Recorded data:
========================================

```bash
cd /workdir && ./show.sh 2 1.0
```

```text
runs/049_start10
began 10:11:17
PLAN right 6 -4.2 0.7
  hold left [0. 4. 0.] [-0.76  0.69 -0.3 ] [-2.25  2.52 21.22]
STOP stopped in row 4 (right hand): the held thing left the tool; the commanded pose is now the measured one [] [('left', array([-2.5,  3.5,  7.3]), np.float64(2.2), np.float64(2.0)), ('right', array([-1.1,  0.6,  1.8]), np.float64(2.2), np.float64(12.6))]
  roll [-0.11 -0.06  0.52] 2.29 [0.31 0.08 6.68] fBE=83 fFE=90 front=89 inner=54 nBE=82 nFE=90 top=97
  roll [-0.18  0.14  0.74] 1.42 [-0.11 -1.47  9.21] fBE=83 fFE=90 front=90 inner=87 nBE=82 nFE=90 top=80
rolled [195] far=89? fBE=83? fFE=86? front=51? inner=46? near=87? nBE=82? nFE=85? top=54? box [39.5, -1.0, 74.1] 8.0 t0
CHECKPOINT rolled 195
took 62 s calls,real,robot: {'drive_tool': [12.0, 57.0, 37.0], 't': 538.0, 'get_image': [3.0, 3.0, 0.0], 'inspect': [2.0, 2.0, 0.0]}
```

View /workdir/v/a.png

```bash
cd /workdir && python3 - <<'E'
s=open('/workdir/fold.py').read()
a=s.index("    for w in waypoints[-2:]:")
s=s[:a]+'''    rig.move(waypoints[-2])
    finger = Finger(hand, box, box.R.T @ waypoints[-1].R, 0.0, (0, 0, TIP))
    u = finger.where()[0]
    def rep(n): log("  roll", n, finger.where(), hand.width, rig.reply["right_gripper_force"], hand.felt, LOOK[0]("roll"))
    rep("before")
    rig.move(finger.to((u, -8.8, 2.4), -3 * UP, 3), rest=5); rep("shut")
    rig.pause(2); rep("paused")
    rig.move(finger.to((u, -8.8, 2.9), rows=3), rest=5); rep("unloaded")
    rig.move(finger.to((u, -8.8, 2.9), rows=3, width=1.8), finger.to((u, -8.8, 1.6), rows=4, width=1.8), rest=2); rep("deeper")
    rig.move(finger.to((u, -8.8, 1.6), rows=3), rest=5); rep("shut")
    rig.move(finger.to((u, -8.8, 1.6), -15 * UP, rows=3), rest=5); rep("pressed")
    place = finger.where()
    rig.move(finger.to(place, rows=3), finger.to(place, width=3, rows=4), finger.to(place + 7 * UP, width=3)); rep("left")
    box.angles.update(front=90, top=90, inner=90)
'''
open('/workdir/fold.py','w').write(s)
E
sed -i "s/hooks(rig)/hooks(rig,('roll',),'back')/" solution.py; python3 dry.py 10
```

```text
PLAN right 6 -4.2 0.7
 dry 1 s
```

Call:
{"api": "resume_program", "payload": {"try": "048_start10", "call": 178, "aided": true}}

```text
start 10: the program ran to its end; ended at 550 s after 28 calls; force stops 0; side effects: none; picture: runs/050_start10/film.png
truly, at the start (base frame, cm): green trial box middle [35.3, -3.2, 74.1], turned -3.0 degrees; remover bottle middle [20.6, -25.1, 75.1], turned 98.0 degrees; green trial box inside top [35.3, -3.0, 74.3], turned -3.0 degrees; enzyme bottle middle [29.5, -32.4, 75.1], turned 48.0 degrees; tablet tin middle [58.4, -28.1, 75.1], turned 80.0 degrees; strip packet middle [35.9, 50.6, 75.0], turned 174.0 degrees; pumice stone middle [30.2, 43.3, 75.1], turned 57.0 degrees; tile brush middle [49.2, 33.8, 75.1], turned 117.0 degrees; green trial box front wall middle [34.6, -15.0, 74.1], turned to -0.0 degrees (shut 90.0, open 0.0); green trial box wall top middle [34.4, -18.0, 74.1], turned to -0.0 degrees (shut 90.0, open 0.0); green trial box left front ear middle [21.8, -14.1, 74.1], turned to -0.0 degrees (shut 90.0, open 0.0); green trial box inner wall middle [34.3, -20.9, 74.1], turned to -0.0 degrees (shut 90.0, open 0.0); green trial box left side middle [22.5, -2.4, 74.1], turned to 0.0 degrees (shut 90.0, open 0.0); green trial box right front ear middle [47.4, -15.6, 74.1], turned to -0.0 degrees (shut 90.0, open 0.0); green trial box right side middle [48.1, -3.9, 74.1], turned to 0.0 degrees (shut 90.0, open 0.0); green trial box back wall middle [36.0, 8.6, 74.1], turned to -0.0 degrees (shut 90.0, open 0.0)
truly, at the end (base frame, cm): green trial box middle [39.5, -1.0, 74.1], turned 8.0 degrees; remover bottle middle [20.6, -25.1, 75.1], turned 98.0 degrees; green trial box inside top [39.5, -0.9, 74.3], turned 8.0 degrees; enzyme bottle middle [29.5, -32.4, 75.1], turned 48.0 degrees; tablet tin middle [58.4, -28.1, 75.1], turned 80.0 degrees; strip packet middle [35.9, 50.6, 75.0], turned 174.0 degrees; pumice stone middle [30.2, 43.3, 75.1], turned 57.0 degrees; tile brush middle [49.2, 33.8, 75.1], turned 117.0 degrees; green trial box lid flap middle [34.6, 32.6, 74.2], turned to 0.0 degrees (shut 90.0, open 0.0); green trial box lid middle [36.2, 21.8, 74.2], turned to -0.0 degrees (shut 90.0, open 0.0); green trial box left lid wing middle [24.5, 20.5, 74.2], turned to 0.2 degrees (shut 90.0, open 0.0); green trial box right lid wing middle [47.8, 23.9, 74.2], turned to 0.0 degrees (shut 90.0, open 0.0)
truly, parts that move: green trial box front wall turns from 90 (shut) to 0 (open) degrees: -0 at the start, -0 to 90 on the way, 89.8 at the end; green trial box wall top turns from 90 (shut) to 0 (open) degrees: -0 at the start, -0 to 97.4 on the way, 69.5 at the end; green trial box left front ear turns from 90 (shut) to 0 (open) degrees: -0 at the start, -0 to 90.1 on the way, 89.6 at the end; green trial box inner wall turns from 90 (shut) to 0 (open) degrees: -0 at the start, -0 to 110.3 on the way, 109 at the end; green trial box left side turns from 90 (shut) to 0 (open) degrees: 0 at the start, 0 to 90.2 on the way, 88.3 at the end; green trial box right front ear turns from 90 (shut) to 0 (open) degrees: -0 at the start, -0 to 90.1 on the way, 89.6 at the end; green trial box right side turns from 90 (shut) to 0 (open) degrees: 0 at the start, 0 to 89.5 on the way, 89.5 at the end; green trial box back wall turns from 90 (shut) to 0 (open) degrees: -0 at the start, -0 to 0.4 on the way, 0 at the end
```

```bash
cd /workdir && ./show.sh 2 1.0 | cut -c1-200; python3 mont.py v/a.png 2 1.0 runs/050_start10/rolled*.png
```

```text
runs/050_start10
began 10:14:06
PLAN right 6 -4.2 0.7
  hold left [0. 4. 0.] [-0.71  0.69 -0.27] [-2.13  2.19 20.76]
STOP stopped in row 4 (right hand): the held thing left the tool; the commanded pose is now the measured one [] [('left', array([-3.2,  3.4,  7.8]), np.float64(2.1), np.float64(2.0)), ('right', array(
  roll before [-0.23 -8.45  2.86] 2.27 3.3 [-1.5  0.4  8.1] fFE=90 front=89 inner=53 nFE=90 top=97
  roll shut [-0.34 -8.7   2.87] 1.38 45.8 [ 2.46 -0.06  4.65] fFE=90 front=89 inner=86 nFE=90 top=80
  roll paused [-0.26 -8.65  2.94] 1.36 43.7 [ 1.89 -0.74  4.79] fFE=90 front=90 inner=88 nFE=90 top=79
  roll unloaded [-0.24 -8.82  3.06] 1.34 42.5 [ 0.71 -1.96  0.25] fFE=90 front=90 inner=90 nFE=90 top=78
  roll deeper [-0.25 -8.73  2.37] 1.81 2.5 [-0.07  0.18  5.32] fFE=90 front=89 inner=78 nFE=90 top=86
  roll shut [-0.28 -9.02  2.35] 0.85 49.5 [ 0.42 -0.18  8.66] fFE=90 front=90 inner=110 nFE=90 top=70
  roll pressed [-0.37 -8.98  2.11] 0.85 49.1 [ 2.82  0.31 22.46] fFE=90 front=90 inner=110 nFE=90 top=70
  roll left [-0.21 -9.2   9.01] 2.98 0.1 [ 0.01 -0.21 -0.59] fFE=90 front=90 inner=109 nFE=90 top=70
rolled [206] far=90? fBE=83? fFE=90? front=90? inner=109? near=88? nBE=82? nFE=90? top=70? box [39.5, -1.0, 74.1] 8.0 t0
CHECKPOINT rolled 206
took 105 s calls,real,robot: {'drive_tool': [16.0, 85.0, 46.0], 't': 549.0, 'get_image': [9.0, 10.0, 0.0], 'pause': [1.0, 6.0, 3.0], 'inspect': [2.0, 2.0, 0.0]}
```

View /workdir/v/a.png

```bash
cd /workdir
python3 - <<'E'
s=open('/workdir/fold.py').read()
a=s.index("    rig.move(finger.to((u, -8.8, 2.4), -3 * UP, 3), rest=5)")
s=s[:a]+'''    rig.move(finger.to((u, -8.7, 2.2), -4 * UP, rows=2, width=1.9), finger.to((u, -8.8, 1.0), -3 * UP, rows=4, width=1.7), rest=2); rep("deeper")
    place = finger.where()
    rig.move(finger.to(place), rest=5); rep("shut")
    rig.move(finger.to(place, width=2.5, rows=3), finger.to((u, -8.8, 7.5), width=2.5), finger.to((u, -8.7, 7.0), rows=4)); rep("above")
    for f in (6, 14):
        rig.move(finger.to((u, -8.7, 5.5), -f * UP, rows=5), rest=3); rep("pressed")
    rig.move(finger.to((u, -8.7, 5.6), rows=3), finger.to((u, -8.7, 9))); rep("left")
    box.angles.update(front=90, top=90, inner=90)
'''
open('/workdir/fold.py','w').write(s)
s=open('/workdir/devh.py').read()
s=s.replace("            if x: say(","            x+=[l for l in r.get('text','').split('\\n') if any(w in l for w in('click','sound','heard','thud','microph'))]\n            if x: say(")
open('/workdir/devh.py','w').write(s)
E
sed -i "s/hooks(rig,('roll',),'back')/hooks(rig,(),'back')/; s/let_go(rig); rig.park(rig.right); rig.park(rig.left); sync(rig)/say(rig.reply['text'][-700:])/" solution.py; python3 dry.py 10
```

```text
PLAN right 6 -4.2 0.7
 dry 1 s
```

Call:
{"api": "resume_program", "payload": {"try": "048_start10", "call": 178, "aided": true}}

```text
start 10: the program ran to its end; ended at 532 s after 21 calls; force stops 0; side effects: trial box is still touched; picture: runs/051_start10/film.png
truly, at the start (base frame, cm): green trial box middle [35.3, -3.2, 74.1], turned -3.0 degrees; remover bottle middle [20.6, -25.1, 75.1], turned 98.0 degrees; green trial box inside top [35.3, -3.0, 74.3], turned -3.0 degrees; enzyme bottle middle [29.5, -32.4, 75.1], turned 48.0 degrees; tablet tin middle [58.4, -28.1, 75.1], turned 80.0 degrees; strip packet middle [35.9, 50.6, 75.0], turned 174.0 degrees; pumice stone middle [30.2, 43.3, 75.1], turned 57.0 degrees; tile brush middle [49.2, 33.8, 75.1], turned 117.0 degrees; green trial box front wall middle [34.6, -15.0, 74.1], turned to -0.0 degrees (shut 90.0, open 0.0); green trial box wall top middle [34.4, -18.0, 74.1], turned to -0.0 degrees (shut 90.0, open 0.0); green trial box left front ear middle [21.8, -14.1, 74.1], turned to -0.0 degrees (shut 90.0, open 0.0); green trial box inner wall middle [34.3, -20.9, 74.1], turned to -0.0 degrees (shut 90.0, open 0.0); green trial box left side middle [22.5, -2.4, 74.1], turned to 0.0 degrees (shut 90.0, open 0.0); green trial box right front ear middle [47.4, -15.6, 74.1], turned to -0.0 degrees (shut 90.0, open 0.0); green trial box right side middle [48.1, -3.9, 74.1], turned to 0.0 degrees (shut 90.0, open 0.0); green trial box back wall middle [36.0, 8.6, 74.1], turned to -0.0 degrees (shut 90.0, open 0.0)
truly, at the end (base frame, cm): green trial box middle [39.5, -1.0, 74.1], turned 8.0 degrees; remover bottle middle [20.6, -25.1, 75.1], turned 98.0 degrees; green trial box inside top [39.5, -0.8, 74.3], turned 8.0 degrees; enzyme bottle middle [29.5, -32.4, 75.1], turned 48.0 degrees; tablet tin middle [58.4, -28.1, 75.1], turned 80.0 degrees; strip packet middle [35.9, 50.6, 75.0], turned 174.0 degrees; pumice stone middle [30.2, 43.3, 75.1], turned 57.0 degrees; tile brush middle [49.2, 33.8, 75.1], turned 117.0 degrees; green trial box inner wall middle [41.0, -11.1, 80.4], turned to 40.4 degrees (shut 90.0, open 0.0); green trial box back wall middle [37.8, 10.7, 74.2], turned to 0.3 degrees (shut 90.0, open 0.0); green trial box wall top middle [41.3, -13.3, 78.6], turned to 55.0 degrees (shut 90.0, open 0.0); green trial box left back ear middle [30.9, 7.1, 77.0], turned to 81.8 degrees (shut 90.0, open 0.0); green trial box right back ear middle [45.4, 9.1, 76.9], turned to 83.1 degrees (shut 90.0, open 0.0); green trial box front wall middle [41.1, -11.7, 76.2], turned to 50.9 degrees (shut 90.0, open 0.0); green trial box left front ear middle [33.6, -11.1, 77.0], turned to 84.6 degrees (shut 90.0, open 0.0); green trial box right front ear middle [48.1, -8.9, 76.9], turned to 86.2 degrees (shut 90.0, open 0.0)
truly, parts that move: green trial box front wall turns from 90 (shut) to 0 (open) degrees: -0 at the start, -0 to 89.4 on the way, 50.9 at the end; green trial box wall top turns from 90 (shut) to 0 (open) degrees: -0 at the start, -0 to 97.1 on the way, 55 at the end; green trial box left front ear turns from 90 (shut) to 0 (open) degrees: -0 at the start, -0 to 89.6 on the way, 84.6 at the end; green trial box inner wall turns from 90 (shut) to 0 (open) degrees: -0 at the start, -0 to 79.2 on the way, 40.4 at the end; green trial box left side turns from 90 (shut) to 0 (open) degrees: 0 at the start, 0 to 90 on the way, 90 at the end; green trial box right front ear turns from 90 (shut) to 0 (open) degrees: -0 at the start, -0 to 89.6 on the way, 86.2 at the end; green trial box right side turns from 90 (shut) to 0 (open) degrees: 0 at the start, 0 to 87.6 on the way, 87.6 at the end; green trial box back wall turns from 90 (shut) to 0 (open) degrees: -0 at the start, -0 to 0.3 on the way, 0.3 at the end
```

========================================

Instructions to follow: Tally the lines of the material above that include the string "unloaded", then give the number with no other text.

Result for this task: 2